I was going to try some more. Get your family here too, Joginder.

‘Then who will cook for my parents?’

His brother visited for a few days, he was tempted to come work with me. The three of us discussed the pros and cons, and the pros of his staying with McDonald’s looked bigger simply because of the medical cover – one hundred percent, according to his brother. He was hospitalized once and they paid for his entire treatment and stay. His brother also explained about the provident fund.

‘See, they also get pencil,’ Joginder said.

Pencil?

‘Yes, in some jobs, after you get old and retire, you get money. They call it pencil.’

One day, while driving back from somewhere, I showed him the Santhome church.

‘It is a mandir (temple)?’

No, it is a church, Christians go there.

‘Oh ok. They have what they call god na?’

Last night when we went for a walk, he showed me his photo on his Chinese touch-screen phone. ‘It has come out good na?’ Yes, very nice. ‘Took it in the garden in this park.’

This township does have one of the nicest parks I have seen in this country.

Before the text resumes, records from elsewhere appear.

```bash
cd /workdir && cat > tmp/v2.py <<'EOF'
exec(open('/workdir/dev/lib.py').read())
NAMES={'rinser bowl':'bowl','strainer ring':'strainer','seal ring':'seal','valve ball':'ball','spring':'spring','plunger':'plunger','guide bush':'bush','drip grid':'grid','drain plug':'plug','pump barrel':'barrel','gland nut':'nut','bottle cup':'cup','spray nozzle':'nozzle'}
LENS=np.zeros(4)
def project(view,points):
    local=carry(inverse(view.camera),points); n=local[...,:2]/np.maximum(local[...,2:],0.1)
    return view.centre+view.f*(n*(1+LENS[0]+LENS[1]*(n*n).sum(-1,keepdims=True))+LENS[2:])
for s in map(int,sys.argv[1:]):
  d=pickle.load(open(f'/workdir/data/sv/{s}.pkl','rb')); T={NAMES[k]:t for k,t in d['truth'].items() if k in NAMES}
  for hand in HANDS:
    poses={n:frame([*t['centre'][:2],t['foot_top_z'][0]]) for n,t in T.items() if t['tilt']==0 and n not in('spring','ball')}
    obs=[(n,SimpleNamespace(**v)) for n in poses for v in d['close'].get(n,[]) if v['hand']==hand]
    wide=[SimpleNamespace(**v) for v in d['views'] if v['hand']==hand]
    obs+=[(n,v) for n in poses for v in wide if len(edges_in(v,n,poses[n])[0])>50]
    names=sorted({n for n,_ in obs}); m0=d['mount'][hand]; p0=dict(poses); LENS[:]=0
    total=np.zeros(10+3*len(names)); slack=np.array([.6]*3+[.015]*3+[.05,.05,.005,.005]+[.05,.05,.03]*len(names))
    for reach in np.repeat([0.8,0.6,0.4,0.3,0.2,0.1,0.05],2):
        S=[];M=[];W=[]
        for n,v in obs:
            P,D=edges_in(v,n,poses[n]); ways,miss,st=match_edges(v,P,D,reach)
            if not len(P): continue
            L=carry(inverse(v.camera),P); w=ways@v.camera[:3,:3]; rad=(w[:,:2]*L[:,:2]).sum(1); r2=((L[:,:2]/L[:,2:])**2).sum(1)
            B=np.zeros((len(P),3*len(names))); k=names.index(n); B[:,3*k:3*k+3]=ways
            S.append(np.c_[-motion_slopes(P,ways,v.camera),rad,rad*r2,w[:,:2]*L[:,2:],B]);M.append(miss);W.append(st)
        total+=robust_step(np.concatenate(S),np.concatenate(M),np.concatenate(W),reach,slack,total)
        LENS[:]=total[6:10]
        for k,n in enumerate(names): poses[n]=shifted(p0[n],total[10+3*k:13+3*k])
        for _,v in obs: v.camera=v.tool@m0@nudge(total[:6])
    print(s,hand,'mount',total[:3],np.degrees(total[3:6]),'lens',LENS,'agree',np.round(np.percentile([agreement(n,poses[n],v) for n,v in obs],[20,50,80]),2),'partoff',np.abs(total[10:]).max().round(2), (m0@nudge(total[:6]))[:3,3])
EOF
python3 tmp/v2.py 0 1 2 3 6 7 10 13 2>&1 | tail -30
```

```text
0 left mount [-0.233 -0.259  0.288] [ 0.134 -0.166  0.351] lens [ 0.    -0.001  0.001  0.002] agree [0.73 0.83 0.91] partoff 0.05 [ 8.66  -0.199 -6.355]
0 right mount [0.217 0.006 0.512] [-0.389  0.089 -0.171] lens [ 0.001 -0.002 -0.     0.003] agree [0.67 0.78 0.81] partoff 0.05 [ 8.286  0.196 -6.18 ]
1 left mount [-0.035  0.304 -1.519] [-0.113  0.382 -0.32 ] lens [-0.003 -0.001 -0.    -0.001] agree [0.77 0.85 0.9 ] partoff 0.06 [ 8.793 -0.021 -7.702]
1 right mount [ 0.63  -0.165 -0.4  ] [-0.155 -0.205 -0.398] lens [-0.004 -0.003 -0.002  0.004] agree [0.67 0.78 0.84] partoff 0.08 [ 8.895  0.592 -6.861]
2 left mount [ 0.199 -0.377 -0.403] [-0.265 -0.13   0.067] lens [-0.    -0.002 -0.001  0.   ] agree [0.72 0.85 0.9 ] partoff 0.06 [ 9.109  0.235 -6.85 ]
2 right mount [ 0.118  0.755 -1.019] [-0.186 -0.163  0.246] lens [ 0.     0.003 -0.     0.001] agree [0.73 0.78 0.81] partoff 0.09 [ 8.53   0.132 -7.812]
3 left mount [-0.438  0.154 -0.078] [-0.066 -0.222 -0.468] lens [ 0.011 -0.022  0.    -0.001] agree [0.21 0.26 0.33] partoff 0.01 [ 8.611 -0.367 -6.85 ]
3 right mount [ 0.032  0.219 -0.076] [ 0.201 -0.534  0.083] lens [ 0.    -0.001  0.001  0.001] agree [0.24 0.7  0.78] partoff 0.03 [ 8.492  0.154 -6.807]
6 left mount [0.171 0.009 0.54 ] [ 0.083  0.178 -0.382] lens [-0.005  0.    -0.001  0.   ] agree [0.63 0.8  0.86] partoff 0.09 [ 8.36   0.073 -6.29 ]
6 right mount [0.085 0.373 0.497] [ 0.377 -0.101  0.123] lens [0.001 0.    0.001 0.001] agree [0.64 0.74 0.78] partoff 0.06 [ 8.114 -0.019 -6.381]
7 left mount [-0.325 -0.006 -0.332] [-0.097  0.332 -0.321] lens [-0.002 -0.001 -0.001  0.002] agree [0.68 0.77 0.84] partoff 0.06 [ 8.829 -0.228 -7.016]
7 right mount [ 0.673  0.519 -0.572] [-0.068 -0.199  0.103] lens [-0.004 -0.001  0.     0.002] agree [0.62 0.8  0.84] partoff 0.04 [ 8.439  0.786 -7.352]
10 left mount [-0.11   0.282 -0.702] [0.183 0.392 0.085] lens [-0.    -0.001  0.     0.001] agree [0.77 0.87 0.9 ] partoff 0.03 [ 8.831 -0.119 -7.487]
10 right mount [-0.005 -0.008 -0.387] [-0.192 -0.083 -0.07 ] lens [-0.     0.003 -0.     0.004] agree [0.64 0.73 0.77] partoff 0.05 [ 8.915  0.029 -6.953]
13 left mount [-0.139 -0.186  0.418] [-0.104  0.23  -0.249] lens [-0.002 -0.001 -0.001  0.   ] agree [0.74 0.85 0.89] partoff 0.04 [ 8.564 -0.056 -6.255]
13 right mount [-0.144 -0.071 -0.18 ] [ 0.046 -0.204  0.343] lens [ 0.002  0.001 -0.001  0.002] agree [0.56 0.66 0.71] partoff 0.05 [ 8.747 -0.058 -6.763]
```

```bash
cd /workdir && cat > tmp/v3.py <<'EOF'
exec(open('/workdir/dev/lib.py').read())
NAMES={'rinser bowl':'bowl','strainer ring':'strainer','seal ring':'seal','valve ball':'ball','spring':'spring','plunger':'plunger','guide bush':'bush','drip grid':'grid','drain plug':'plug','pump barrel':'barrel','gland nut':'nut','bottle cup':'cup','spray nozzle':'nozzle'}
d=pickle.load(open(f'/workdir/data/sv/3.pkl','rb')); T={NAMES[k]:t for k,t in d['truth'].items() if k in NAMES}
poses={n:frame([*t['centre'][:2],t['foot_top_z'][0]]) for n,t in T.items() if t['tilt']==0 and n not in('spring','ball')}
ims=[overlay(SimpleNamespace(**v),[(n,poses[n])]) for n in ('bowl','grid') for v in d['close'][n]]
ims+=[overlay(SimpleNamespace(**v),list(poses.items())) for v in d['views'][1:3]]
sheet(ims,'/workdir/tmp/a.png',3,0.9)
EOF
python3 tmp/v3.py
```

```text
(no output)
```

It has basketball and badminton and tennis courts, a children’s play area, a terraced garden, and several gazebos where you could sit and watch.

Done with the photo – he does like preening himself – he asked me what ‘customer’ meant.

I explained, and then asked him why he had asked.

He said when he had come with his brother to the park one day, two men came up and asked if they were customers here. He didn’t understand, just nodded, and was asked to leave the park.

Something somewhere had obviously been lost in translation, but I guess he had been asked if he had meandered from outside the township.

Time for dinner and walk now. He has decided to make sattu parathas and bhindi sabji tonight. If there is one thing he is proud of, it is his cooking.

We found a Hindi-speaking cook from Bihar yesterday, just in time for her to get coached by Joginder. ‘Don’t worry bhaiyya, I shall teach her everything. I will tell her that it is very little oil and no red chilli in this house. I shall also tell her how to make rotis.’

When I came back from work last night, I asked him how it had been with Mamta.

‘She is very good, bhaiyya. She cooks better than me, and faster. I tried her food, it is very tasting.’

The food was very tasting indeed. Mamta was obviously a consummate cook and I am relieved that the transition happened smoothly, and in Hindi too. In my life, good fresh simple home-made meals are a feast.

I will try my best to look ahead and get excited, but deep down I know I will miss this little guy sorely. The little guy who I could not spot at the railway station a month ago because I had forgotten that he was littler than I had remembered.

The little guy who carried with him a small backpack which had all his stuff, and a large wooden carton of mangoes for me.